È innegabile peraltro come molti docenti universitari stiano toccando con mano la peggiore preparazione dei laureati ‘triennali’ rispetto ai vecchi quadriennali/quinquennali, soprattutto perché non devono concludere i loro studi con una dissertazione che provi l’attitudine a un minimo di ricerca. Tra l’altro, mi è giunta notizia (da una persona che vi insegna) che, in alcune SSIS, accettano già ‘laureati’ triennali: in teoria dovrebbe essere vietato da una circolare ministeriale del 15 luglio 2002, ma in alcuni casi il principio dell’autonomia universitaria ha surrettiziamente consentito di eluderla, almeno parzialmente. Tutto ciò si inquadra in una generale dequalificazione del corpo insegnante, alla quale concorrono sia la destra, sia la sinistra sebbene sulla base di diversi assunti (pseudo-) culturali e ideologici.
Il problema principale è rappresentato dalla dittatura del pedagogismo, alla quale appare “crimen laesae majestatis” ogni asserzione che tenda a riconoscere non solo una differenza tra le diverse tipologie di scuole, ma anche una diversità intrinseca e qualitativa nell’insegnamento di determinate discipline: se si esigessero anche solo sei anni (e non sette) di formazione per i professori di liceo, contro i cinque per le maestre, ci sarebbe una levata di scudi da parte di costoro. Peraltro, chi studierebbe più di cinque anni per andare a insegnare in una scuola materna?
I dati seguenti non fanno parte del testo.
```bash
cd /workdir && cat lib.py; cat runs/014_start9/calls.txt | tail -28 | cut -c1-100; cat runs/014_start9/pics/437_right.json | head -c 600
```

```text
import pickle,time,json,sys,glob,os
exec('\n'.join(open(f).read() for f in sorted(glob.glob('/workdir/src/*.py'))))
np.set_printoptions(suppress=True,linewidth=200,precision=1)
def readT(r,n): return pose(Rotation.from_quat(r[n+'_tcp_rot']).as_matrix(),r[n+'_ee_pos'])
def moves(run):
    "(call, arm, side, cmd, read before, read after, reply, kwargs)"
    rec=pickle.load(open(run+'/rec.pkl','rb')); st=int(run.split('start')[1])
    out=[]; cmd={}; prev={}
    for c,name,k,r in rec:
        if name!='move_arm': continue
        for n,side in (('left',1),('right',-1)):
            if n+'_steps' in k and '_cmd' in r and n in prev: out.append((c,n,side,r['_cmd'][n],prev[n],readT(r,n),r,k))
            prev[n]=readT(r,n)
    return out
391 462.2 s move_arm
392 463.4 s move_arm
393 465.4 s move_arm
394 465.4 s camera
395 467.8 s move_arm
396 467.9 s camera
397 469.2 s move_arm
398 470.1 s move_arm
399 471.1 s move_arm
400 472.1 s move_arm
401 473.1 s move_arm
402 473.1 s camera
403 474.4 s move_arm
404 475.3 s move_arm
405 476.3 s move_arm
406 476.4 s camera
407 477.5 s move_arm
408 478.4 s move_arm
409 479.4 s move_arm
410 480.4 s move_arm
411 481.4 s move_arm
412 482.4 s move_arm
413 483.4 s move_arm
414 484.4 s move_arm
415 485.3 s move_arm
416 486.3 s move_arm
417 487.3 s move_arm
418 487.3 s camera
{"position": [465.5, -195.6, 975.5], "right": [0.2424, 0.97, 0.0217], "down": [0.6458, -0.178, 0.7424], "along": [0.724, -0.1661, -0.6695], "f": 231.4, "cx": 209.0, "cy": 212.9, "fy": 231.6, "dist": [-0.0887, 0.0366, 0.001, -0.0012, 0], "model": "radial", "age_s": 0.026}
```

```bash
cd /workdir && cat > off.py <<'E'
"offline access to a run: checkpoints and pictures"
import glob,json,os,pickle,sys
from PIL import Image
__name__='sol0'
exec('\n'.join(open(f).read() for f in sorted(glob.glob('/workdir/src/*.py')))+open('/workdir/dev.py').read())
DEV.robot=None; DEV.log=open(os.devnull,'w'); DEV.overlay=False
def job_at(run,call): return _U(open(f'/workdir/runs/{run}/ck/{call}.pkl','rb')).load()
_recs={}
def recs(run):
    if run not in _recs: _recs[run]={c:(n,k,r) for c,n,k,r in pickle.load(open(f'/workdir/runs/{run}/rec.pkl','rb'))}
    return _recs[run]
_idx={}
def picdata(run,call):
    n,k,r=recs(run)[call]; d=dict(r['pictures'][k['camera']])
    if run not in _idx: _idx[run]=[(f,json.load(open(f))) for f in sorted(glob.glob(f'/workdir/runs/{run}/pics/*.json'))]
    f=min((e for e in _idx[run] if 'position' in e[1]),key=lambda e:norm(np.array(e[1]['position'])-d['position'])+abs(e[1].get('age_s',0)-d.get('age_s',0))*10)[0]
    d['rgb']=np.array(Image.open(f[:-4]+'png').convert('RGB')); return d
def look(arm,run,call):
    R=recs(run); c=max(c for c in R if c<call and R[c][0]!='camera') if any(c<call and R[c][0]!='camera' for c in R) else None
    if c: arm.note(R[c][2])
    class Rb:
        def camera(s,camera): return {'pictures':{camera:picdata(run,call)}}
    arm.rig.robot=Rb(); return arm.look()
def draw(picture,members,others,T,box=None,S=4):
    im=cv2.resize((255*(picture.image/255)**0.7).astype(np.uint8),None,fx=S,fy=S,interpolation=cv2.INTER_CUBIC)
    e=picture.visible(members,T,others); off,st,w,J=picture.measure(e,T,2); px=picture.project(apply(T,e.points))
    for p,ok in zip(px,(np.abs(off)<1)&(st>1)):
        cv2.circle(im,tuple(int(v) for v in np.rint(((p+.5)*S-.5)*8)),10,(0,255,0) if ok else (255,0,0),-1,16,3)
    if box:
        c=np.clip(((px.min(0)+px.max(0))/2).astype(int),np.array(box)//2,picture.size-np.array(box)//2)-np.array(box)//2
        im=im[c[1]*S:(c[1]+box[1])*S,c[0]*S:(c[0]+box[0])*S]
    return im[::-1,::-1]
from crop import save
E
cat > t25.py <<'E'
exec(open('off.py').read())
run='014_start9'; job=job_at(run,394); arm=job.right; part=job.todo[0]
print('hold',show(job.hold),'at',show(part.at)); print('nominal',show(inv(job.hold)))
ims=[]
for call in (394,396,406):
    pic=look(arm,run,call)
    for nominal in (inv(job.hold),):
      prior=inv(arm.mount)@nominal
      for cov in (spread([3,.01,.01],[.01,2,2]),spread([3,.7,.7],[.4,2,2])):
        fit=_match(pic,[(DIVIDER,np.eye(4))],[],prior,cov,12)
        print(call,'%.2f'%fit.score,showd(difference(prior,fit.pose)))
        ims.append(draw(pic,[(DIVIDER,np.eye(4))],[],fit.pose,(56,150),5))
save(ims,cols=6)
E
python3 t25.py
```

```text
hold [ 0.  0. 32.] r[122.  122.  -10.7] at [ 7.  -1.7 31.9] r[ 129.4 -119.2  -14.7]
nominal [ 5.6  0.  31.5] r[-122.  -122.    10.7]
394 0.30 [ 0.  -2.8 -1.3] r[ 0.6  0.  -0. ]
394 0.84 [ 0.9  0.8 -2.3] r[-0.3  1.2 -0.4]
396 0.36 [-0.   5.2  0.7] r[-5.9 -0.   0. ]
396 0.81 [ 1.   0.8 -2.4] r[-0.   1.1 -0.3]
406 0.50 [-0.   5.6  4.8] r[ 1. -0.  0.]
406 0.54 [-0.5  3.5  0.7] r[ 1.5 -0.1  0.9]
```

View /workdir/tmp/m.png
Non parliamo poi dell’innegabile “valore aggiunto” costituito dal dottorato, non a caso visto con diffidenza dai sindacalisti che ora si fanno pure belli di una mini-vittoria che non compete loro assolutamente: mi riferisco alla circolare ministeriale 120 del 4 novembre 2002, con la quale si riconosce il diritto incontestabile di dottorandi di ricerca e borsisti vari ad ottenere il congedo o l’aspettativa per motivi di studio, indipendentemente dalla valutazione discrezionale del dirigente scolastico: la circolare è stata emanata per l’effetto congiunto di un ordine del giorno del Parlamento e dell’attività di pressione esercitata dall’Associazione dottorandi e dottori di ricerca italiani.
In conclusione, vorrei semplicemente sottolineare come questo disegno di legge, al di là degli aspetti discriminatori che vi sono indubbiamente contenuti (sebbene eccessivamente enfatizzati dall’opposizione), non riesce neppure ad assicurare un innalzamento qualitativo della scuola e un’autentica riqualificazione della classe docente, premesse indispensabili perché l’istruzione pubblica possa in effetti essere sostenuta e difesa nella sua superiorità rispetto all’offerta presentata da altre “agenzie formative”.